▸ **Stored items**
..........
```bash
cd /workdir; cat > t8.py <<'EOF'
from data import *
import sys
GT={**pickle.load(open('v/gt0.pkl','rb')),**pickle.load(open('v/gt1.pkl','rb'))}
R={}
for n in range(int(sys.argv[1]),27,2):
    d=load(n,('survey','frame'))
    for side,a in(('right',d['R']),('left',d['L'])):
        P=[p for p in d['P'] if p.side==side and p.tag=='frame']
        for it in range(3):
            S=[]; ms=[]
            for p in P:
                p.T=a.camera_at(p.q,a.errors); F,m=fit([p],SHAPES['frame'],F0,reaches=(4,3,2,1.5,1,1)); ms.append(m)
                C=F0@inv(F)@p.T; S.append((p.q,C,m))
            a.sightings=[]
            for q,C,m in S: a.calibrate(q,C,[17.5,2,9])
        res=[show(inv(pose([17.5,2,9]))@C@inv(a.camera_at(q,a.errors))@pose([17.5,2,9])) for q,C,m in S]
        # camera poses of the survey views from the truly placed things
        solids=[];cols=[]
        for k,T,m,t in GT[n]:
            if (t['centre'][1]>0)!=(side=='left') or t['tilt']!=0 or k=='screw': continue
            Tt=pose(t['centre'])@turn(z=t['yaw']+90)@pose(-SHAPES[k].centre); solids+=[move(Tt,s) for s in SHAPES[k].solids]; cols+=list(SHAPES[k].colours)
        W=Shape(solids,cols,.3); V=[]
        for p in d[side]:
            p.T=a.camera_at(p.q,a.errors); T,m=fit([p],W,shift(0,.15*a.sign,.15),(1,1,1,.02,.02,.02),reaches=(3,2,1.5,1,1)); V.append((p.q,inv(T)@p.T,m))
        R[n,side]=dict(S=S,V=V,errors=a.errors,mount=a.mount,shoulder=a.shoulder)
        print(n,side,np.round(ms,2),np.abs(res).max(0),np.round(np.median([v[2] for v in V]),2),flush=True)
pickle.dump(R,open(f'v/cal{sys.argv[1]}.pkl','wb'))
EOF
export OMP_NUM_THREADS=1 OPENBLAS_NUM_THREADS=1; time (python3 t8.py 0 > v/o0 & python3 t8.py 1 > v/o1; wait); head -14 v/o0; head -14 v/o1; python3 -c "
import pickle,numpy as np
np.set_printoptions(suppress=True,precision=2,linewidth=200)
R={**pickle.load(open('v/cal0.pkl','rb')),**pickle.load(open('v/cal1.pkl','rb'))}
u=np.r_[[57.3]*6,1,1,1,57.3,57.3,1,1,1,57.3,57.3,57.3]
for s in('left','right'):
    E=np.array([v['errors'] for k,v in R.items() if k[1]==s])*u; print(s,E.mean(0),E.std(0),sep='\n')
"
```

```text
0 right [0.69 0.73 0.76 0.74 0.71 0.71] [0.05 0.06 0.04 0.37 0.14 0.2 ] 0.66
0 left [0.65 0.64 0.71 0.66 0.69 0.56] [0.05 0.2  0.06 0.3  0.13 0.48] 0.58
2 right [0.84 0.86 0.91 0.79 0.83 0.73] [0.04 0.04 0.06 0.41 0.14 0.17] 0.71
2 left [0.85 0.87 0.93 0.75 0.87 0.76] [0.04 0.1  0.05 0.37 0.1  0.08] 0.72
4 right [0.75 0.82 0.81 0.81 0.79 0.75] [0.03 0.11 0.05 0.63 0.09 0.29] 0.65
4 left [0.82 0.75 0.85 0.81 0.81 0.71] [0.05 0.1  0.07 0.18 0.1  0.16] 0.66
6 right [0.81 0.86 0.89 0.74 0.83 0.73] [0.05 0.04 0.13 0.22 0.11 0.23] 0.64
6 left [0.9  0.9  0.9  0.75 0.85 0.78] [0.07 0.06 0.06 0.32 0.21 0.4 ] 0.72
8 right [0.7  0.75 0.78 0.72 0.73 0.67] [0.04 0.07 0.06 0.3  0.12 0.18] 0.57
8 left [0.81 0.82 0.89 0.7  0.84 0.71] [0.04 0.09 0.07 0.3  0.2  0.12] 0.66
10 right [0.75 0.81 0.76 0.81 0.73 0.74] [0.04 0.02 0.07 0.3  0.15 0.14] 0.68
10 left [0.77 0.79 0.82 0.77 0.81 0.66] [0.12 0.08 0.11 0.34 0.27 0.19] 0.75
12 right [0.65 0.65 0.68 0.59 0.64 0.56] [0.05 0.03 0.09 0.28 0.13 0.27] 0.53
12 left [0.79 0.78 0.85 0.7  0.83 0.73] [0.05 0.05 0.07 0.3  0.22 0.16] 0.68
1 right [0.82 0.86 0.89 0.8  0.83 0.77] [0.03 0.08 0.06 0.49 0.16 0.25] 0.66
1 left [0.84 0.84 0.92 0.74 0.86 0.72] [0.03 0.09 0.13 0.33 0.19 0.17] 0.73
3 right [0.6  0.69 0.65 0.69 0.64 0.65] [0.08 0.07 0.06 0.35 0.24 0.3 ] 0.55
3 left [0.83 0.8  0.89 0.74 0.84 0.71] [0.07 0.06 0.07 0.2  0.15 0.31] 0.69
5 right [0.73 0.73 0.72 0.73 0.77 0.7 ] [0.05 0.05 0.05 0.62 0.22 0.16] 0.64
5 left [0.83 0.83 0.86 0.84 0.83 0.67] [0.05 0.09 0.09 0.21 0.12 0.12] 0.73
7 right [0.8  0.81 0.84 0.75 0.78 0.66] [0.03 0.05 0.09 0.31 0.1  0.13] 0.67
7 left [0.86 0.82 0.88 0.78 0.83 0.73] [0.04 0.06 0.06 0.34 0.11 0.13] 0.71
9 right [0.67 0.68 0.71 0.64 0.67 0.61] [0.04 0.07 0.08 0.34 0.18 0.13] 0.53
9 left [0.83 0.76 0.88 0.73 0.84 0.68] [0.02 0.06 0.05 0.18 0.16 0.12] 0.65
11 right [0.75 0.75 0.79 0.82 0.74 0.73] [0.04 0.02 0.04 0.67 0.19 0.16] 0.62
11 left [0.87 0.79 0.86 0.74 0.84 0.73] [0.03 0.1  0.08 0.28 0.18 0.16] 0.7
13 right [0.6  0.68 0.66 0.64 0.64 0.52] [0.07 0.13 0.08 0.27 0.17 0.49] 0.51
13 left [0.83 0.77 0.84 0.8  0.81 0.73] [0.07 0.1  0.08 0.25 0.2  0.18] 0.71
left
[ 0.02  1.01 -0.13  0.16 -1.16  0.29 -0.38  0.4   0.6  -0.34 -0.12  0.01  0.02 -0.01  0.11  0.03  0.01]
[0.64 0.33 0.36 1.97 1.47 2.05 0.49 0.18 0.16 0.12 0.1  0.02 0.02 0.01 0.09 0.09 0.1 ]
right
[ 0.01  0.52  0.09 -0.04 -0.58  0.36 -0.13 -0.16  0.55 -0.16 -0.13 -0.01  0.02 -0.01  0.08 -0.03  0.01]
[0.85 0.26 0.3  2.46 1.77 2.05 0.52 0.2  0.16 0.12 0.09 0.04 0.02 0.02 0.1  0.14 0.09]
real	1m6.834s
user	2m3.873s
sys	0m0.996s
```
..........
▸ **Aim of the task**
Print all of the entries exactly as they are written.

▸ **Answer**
```bash
cd /workdir; cat > t8.py <<'EOF'
from data import *
import sys
GT={**pickle.load(open('v/gt0.pkl','rb')),**pickle.load(open('v/gt1.pkl','rb'))}
R={}
for n in range(int(sys.argv[1]),27,2):
    d=load(n,('survey','frame'))
    for side,a in(('right',d['R']),('left',d['L'])):
        P=[p for p in d['P'] if p.side==side and p.tag=='frame']
        for it in range(3):
            S=[]; ms=[]
            for p in P:
                p.T=a.camera_at(p.q,a.errors); F,m=fit([p],SHAPES['frame'],F0,reaches=(4,3,2,1.5,1,1)); ms.append(m)
                C=F0@inv(F)@p.T; S.append((p.q,C,m))
            a.sightings=[]
            for q,C,m in S: a.calibrate(q,C,[17.5,2,9])
        res=[show(inv(pose([17.5,2,9]))@C@inv(a.camera_at(q,a.errors))@pose([17.5,2,9])) for q,C,m in S]
        # camera poses of the survey views from the truly placed things
        solids=[];cols=[]
        for k,T,m,t in GT[n]:
            if (t['centre'][1]>0)!=(side=='left') or t['tilt']!=0 or k=='screw': continue
            Tt=pose(t['centre'])@turn(z=t['yaw']+90)@pose(-SHAPES[k].centre); solids+=[move(Tt,s) for s in SHAPES[k].solids]; cols+=list(SHAPES[k].colours)
        W=Shape(solids,cols,.3); V=[]
        for p in d[side]:
            p.T=a.camera_at(p.q,a.errors); T,m=fit([p],W,shift(0,.15*a.sign,.15),(1,1,1,.02,.02,.02),reaches=(3,2,1.5,1,1)); V.append((p.q,inv(T)@p.T,m))
        R[n,side]=dict(S=S,V=V,errors=a.errors,mount=a.mount,shoulder=a.shoulder)
        print(n,side,np.round(ms,2),np.abs(res).max(0),np.round(np.median([v[2] for v in V]),2),flush=True)
pickle.dump(R,open(f'v/cal{sys.argv[1]}.pkl','wb'))
EOF
export OMP_NUM_THREADS=1 OPENBLAS_NUM_THREADS=1; time (python3 t8.py 0 > v/o0 & python3 t8.py 1 > v/o1; wait); head -14 v/o0; head -14 v/o1; python3 -c "
import pickle,numpy as np
np.set_printoptions(suppress=True,precision=2,linewidth=200)
R={**pickle.load(open('v/cal0.pkl','rb')),**pickle.load(open('v/cal1.pkl','rb'))}
u=np.r_[[57.3]*6,1,1,1,57.3,57.3,1,1,1,57.3,57.3,57.3]
for s in('left','right'):
    E=np.array([v['errors'] for k,v in R.items() if k[1]==s])*u; print(s,E.mean(0),E.std(0),sep='\n')
"
```

```text
0 right [0.69 0.73 0.76 0.74 0.71 0.71] [0.05 0.06 0.04 0.37 0.14 0.2 ] 0.66
0 left [0.65 0.64 0.71 0.66 0.69 0.56] [0.05 0.2  0.06 0.3  0.13 0.48] 0.58
2 right [0.84 0.86 0.91 0.79 0.83 0.73] [0.04 0.04 0.06 0.41 0.14 0.17] 0.71
2 left [0.85 0.87 0.93 0.75 0.87 0.76] [0.04 0.1  0.05 0.37 0.1  0.08] 0.72
4 right [0.75 0.82 0.81 0.81 0.79 0.75] [0.03 0.11 0.05 0.63 0.09 0.29] 0.65
4 left [0.82 0.75 0.85 0.81 0.81 0.71] [0.05 0.1  0.07 0.18 0.1  0.16] 0.66
6 right [0.81 0.86 0.89 0.74 0.83 0.73] [0.05 0.04 0.13 0.22 0.11 0.23] 0.64
6 left [0.9  0.9  0.9  0.75 0.85 0.78] [0.07 0.06 0.06 0.32 0.21 0.4 ] 0.72
8 right [0.7  0.75 0.78 0.72 0.73 0.67] [0.04 0.07 0.06 0.3  0.12 0.18] 0.57
8 left [0.81 0.82 0.89 0.7  0.84 0.71] [0.04 0.09 0.07 0.3  0.2  0.12] 0.66
10 right [0.75 0.81 0.76 0.81 0.73 0.74] [0.04 0.02 0.07 0.3  0.15 0.14] 0.68
10 left [0.77 0.79 0.82 0.77 0.81 0.66] [0.12 0.08 0.11 0.34 0.27 0.19] 0.75
12 right [0.65 0.65 0.68 0.59 0.64 0.56] [0.05 0.03 0.09 0.28 0.13 0.27] 0.53
12 left [0.79 0.78 0.85 0.7  0.83 0.73] [0.05 0.05 0.07 0.3  0.22 0.16] 0.68
1 right [0.82 0.86 0.89 0.8  0.83 0.77] [0.03 0.08 0.06 0.49 0.16 0.25] 0.66
1 left [0.84 0.84 0.92 0.74 0.86 0.72] [0.03 0.09 0.13 0.33 0.19 0.17] 0.73
3 right [0.6  0.69 0.65 0.69 0.64 0.65] [0.08 0.07 0.06 0.35 0.24 0.3 ] 0.55
3 left [0.83 0.8  0.89 0.74 0.84 0.71] [0.07 0.06 0.07 0.2  0.15 0.31] 0.69
5 right [0.73 0.73 0.72 0.73 0.77 0.7 ] [0.05 0.05 0.05 0.62 0.22 0.16] 0.64
5 left [0.83 0.83 0.86 0.84 0.83 0.67] [0.05 0.09 0.09 0.21 0.12 0.12] 0.73
7 right [0.8  0.81 0.84 0.75 0.78 0.66] [0.03 0.05 0.09 0.31 0.1  0.13] 0.67
7 left [0.86 0.82 0.88 0.78 0.83 0.73] [0.04 0.06 0.06 0.34 0.11 0.13] 0.71
9 right [0.67 0.68 0.71 0.64 0.67 0.61] [0.04 0.07 0.08 0.34 0.18 0.13] 0.53
9 left [0.83 0.76 0.88 0.73 0.84 0.68] [0.02 0.06 0.05 0.18 0.16 0.12] 0.65
11 right [0.75 0.75 0.79 0.82 0.74 0.73] [0.04 0.02 0.04 0.67 0.19 0.16] 0.62
11 left [0.87 0.79 0.86 0.74 0.84 0.73] [0.03 0.1  0.08 0.28 0.18 0.16] 0.7
13 right [0.6  0.68 0.66 0.64 0.64 0.52] [0.07 0.13 0.08 0.27 0.17 0.49] 0.51
13 left [0.83 0.77 0.84 0.8  0.81 0.73] [0.07 0.1  0.08 0.25 0.2  0.18] 0.71
left
[ 0.02  1.01 -0.13  0.16 -1.16  0.29 -0.38  0.4   0.6  -0.34 -0.12  0.01  0.02 -0.01  0.11  0.03  0.01]
[0.64 0.33 0.36 1.97 1.47 2.05 0.49 0.18 0.16 0.12 0.1  0.02 0.02 0.01 0.09 0.09 0.1 ]
right
[ 0.01  0.52  0.09 -0.04 -0.58  0.36 -0.13 -0.16  0.55 -0.16 -0.13 -0.01  0.02 -0.01  0.08 -0.03  0.01]
[0.85 0.26 0.3  2.46 1.77 2.05 0.52 0.2  0.16 0.12 0.09 0.04 0.02 0.02 0.1  0.14 0.09]
real	1m6.834s
user	2m3.873s
sys	0m0.996s
```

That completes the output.